The key to benefiting from this exception is the ability to prove “substantially equivalent” timeliness, privacy, independence, and ease of use of the website while accessing the same functionality of the website.

Fundamental Alteration and Undue Burden Defenses Still Apply

Nothing in the regulation negates these general ADA defenses, so these defenses continue to apply. (See 28 C.F.R. § 35.204.) Thus, if a covered entity can demonstrate that conformance with WCAG may fundamentally alter the nature of the activity, or that doing so is so financially or administratively burdensome, it may excuse the nonconformance. But, consistent with general Title II principles not present in Title III, the public entity must state in writing the basis for using either of these defenses.

24/7 Staffed Telephone Lines Rejected

Although this prohibition does not make its way into the regulation itself, the DOJ does make clear in the accompanying commentary that the use of other means of “effective communication,” such as 24/7 staffed telephone lines, does not create an equivalent service.
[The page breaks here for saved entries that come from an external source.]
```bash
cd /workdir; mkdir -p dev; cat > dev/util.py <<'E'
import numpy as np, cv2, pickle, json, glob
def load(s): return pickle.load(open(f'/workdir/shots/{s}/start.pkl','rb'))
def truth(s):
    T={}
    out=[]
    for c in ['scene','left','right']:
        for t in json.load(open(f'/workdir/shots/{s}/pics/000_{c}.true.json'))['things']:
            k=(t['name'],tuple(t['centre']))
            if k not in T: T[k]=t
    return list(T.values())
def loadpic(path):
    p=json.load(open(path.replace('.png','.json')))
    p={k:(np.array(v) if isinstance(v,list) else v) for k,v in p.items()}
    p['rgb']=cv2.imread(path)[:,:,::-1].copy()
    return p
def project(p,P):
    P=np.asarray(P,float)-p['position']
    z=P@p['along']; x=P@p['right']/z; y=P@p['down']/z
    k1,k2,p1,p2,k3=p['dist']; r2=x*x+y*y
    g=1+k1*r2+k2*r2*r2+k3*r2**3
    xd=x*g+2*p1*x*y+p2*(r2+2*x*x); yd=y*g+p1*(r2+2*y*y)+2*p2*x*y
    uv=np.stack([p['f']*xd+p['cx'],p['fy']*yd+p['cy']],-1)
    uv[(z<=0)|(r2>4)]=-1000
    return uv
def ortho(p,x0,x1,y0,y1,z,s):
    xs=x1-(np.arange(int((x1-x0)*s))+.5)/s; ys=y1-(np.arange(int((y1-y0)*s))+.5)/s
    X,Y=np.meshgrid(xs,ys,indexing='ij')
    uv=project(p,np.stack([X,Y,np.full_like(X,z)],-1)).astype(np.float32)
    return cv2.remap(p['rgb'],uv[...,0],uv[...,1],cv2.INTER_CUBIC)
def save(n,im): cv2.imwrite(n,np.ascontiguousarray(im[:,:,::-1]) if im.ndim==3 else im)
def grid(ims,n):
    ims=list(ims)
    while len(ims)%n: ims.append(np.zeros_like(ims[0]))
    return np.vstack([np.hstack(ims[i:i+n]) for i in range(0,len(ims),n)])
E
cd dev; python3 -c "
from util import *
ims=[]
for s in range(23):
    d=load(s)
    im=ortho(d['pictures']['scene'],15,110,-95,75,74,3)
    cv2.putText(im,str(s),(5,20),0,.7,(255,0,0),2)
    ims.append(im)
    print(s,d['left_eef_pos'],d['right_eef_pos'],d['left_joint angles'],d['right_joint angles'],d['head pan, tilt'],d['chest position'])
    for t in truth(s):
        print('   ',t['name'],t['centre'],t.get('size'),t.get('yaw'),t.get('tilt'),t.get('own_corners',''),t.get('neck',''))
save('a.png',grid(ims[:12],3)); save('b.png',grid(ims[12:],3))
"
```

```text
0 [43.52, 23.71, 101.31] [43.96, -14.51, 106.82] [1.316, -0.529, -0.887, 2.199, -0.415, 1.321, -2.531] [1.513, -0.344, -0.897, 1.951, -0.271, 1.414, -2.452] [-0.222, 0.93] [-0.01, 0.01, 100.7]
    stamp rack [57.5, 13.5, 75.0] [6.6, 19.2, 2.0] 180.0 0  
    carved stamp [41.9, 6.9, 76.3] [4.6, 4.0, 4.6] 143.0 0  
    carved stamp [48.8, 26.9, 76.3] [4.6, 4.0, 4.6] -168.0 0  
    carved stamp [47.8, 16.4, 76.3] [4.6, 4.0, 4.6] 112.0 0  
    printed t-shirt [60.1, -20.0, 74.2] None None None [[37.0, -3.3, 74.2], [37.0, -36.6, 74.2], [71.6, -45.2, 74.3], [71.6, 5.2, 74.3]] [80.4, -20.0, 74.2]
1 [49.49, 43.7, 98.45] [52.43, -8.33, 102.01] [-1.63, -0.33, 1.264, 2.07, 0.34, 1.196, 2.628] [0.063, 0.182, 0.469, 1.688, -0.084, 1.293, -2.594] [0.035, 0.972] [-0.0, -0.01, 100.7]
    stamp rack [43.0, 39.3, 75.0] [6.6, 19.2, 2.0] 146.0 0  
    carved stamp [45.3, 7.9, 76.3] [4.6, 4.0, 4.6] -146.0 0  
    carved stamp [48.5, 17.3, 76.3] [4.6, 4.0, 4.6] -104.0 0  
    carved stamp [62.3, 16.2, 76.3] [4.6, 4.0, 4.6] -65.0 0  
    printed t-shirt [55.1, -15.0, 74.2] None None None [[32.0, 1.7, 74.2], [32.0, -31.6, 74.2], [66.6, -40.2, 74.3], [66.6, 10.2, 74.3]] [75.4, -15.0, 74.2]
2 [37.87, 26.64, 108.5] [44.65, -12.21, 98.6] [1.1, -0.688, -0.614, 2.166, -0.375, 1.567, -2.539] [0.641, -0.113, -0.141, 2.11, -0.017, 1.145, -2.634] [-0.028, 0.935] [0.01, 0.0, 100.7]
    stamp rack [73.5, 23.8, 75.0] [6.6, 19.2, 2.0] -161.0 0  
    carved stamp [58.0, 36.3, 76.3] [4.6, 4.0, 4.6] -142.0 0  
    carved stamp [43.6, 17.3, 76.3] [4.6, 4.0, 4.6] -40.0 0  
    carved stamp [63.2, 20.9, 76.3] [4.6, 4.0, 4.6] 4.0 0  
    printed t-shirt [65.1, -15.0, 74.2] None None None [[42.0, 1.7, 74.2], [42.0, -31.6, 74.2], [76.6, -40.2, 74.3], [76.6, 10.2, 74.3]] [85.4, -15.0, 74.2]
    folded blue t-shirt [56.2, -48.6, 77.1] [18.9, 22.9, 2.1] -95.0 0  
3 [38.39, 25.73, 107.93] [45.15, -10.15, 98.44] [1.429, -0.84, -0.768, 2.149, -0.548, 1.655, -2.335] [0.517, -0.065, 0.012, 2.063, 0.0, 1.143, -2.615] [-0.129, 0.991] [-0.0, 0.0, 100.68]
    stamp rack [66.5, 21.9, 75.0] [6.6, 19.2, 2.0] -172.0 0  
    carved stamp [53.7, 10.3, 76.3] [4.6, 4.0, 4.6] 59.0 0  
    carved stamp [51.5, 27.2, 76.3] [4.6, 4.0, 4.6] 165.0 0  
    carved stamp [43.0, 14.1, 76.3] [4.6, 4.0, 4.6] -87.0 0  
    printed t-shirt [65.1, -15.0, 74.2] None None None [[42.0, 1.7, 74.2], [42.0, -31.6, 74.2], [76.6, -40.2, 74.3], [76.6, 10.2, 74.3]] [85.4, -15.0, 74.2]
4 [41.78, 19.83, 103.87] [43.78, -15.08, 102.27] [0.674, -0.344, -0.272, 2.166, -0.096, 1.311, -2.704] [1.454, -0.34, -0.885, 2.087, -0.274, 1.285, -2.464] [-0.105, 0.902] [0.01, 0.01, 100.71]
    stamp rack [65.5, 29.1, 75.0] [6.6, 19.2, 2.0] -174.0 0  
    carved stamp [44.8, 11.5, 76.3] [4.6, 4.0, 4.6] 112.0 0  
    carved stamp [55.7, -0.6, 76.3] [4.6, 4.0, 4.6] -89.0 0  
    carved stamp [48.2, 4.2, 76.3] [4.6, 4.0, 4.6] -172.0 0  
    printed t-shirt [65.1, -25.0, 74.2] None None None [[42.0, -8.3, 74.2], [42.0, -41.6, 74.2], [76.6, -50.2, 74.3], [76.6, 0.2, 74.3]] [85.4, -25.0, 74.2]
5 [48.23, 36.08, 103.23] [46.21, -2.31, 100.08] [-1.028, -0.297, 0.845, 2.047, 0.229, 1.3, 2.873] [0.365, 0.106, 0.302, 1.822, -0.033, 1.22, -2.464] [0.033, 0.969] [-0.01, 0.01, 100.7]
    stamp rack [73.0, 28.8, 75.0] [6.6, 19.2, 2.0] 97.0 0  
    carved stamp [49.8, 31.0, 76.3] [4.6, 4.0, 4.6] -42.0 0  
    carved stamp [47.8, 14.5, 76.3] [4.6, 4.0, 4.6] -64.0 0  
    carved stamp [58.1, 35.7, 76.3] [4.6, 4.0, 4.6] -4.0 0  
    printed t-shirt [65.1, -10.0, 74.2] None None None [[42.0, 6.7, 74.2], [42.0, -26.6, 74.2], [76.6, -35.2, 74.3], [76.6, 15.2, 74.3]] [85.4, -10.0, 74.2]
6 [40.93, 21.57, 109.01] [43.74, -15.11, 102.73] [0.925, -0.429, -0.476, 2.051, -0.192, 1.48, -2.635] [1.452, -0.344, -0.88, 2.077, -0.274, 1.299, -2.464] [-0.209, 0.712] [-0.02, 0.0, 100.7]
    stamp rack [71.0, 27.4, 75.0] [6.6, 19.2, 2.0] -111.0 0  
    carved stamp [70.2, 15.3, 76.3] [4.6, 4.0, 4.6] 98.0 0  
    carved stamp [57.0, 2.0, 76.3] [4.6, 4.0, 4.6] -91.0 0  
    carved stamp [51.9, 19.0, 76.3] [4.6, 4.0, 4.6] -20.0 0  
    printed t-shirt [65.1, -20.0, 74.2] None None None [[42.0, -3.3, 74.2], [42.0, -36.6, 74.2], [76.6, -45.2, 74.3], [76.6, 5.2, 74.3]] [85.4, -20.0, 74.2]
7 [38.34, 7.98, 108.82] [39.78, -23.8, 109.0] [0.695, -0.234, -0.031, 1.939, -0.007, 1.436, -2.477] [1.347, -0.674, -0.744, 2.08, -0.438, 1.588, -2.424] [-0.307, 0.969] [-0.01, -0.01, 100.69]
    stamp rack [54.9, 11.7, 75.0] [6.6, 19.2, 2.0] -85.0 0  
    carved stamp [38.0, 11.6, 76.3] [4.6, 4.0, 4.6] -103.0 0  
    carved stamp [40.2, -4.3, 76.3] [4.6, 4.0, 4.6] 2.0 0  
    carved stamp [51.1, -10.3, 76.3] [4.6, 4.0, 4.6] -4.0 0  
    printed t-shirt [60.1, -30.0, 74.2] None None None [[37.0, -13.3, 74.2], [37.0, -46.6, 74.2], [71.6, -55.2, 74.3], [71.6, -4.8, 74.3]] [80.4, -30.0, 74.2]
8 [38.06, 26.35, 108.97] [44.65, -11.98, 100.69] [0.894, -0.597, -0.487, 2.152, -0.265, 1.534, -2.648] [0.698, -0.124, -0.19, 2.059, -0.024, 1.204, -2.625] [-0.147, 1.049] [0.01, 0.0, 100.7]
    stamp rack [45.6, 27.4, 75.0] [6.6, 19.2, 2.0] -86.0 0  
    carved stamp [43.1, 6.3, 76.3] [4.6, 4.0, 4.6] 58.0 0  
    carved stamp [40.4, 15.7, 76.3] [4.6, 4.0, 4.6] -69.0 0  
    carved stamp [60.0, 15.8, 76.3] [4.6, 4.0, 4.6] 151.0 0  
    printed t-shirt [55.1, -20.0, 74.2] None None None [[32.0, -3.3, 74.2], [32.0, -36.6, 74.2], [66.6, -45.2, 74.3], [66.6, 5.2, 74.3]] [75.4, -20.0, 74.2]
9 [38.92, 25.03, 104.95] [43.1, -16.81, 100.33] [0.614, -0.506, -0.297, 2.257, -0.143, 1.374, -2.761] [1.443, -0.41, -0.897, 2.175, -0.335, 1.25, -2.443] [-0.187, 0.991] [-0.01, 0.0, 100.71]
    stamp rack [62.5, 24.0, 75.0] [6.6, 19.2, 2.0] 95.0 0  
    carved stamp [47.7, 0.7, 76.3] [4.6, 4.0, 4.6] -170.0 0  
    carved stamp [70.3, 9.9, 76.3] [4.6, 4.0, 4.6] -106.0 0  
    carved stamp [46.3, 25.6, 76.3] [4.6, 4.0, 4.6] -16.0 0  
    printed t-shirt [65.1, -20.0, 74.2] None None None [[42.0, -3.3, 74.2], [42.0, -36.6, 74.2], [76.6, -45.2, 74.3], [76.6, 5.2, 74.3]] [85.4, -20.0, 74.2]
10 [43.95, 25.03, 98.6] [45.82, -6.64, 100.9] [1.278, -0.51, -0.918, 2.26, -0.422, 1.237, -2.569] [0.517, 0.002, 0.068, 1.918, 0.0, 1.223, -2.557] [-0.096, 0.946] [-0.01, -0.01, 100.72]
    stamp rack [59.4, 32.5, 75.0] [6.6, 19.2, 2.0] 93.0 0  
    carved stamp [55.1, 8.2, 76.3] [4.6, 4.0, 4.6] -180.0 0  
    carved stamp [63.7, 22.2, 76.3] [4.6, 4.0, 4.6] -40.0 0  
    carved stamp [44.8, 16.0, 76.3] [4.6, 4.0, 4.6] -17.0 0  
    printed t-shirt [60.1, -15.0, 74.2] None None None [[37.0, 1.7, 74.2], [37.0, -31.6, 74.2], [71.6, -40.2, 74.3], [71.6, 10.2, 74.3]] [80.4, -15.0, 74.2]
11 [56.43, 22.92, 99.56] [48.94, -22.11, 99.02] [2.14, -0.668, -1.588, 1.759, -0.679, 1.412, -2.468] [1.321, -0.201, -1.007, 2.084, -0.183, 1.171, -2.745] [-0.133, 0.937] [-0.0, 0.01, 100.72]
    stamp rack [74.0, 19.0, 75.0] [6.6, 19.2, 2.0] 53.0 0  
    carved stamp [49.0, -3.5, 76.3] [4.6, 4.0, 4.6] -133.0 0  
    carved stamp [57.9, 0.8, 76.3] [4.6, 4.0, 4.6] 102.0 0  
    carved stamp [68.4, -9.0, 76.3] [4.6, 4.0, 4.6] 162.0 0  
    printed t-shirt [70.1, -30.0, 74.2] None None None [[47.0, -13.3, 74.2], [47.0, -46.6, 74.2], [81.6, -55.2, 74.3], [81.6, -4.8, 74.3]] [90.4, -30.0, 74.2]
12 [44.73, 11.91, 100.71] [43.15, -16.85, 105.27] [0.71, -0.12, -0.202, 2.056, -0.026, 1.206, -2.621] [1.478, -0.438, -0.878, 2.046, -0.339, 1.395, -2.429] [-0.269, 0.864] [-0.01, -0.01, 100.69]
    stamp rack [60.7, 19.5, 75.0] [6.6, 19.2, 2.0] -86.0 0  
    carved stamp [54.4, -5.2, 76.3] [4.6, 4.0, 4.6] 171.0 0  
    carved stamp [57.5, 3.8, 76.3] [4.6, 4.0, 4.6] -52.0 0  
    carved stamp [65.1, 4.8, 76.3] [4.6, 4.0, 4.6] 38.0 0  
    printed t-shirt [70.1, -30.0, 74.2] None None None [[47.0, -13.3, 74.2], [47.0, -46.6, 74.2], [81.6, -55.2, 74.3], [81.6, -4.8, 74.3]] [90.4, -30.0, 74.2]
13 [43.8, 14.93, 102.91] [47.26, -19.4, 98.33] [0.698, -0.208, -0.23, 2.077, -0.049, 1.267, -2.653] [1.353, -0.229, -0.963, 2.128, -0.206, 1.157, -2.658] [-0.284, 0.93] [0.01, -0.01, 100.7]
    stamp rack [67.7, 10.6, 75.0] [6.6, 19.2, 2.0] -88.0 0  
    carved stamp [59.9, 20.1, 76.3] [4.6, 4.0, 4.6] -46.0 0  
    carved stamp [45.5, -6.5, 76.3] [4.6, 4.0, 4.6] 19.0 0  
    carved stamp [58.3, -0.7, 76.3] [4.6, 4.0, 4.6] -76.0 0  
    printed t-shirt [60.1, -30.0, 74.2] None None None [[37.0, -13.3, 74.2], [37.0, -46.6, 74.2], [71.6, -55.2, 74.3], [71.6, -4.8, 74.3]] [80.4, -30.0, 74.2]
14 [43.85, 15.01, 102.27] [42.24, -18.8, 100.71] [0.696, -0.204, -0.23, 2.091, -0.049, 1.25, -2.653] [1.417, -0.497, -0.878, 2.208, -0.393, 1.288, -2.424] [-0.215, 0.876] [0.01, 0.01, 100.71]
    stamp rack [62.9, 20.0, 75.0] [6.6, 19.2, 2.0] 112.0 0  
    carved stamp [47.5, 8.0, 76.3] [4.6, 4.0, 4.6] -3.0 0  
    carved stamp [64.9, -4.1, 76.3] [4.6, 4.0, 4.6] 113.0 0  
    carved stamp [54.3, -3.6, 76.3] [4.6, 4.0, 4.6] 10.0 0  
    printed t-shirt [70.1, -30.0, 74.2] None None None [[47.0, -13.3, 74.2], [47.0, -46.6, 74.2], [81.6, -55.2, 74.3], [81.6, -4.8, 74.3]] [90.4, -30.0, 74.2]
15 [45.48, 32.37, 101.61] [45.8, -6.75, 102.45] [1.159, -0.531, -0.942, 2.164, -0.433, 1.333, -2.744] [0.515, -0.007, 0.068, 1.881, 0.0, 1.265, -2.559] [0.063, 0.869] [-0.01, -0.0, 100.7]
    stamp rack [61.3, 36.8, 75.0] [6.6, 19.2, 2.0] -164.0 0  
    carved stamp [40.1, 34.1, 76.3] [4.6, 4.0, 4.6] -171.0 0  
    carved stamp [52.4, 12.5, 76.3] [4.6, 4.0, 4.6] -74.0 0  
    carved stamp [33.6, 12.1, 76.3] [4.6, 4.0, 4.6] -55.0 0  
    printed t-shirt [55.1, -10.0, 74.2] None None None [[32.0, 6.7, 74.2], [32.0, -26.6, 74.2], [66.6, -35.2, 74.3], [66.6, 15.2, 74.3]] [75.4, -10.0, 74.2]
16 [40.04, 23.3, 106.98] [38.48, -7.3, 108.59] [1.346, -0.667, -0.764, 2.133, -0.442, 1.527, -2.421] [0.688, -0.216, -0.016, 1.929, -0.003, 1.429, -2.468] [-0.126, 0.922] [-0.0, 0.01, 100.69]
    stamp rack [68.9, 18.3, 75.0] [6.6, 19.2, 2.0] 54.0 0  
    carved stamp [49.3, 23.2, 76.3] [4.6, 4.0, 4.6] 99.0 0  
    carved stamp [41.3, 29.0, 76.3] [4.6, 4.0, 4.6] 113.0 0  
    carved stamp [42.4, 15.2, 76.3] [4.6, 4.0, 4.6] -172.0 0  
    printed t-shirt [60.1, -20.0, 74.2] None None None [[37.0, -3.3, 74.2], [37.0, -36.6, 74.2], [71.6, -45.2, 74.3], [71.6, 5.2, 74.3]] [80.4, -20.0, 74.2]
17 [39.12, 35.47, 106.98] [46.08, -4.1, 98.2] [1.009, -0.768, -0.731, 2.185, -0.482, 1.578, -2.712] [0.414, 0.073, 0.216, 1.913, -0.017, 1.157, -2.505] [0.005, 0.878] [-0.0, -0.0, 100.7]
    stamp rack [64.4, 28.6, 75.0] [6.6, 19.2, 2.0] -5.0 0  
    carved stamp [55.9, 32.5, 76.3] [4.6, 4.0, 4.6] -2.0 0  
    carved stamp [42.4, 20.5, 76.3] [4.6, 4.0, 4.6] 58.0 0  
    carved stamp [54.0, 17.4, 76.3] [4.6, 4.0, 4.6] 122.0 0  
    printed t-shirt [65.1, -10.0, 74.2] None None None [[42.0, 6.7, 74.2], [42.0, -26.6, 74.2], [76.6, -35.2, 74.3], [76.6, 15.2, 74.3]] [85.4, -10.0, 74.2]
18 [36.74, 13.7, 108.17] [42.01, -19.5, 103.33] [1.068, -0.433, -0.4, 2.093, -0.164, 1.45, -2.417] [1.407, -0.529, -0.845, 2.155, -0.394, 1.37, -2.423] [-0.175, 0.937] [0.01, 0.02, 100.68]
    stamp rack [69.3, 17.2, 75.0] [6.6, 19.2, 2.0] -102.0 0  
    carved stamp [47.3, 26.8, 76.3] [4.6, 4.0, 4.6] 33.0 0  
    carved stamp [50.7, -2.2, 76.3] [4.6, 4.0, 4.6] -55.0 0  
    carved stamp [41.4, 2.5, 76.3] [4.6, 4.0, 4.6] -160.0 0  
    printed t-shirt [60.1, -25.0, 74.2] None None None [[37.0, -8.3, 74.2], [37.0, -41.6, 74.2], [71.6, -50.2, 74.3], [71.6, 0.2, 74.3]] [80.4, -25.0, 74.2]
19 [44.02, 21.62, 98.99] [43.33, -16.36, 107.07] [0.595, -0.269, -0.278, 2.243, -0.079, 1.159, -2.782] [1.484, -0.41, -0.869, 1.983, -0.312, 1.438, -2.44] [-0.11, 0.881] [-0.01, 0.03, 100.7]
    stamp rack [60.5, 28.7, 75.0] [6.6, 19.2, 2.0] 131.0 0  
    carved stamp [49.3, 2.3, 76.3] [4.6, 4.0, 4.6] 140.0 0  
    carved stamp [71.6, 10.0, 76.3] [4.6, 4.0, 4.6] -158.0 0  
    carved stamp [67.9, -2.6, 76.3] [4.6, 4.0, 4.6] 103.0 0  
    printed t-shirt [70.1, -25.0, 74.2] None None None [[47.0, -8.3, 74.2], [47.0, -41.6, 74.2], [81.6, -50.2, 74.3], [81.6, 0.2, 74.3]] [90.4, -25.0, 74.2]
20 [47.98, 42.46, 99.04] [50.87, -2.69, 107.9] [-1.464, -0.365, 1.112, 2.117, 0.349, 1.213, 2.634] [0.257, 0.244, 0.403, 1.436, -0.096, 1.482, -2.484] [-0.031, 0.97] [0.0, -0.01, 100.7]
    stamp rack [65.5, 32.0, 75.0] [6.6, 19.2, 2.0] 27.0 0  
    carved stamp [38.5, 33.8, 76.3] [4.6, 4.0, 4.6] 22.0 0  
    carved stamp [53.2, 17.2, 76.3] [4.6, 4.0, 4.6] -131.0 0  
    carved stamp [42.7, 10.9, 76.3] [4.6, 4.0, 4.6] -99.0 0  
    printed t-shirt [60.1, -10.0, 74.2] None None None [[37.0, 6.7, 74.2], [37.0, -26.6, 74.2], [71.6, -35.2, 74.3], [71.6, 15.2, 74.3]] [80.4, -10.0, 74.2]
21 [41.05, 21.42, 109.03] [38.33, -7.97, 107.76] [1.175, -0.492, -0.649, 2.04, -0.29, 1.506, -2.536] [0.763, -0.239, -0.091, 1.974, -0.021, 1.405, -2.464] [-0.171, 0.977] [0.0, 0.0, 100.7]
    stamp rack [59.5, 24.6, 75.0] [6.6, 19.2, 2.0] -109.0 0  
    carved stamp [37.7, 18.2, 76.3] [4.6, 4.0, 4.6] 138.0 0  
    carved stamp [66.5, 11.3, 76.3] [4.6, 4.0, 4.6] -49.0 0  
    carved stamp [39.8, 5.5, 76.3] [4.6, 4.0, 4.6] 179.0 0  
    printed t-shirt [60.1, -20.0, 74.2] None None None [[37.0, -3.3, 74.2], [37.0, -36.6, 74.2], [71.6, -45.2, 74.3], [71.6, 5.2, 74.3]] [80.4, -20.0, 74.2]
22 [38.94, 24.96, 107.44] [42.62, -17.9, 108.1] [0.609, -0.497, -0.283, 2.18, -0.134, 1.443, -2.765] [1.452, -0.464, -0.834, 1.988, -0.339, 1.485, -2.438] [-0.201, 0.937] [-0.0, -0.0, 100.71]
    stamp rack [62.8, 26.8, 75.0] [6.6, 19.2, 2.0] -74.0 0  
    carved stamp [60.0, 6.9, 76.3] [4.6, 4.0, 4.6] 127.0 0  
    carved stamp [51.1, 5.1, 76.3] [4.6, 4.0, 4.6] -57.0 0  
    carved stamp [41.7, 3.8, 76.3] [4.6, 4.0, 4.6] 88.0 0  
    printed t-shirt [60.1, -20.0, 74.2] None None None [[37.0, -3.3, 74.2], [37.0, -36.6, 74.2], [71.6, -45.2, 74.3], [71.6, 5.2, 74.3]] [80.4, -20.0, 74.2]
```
The DOJ expresses the view that the need to rely on customer service simply cannot present the same ease of use, independence, or privacy protection that website access can provide. As a result, this sort of method for communication cannot substitute for a compliant website.

“Shadow” or “Alternate Conforming” Websites Narrowly Restricted

Similarly, the DOJ generally prohibits the use of “shadow” or “alternate conforming” websites―separate websites that conform to the technical requirements―unless it is due to “technical or legal limitations.” (See 28 C.F.R. § 35.202(a).)

Education and Healthcare Industries More Directly Impacted

The DOJ makes clear in its explanation accompanying the new rule that it intends to apply the same standards to those entities that receive federal financial assistance under the Rehabilitation Act, because, after all, state and local governments generally also receive federal financial assistance.

Certain industries―such as healthcare and higher education―consist of businesses that almost always also receive federal financial assistance. As a result, those industries can expect that the same rules will eventually apply to them.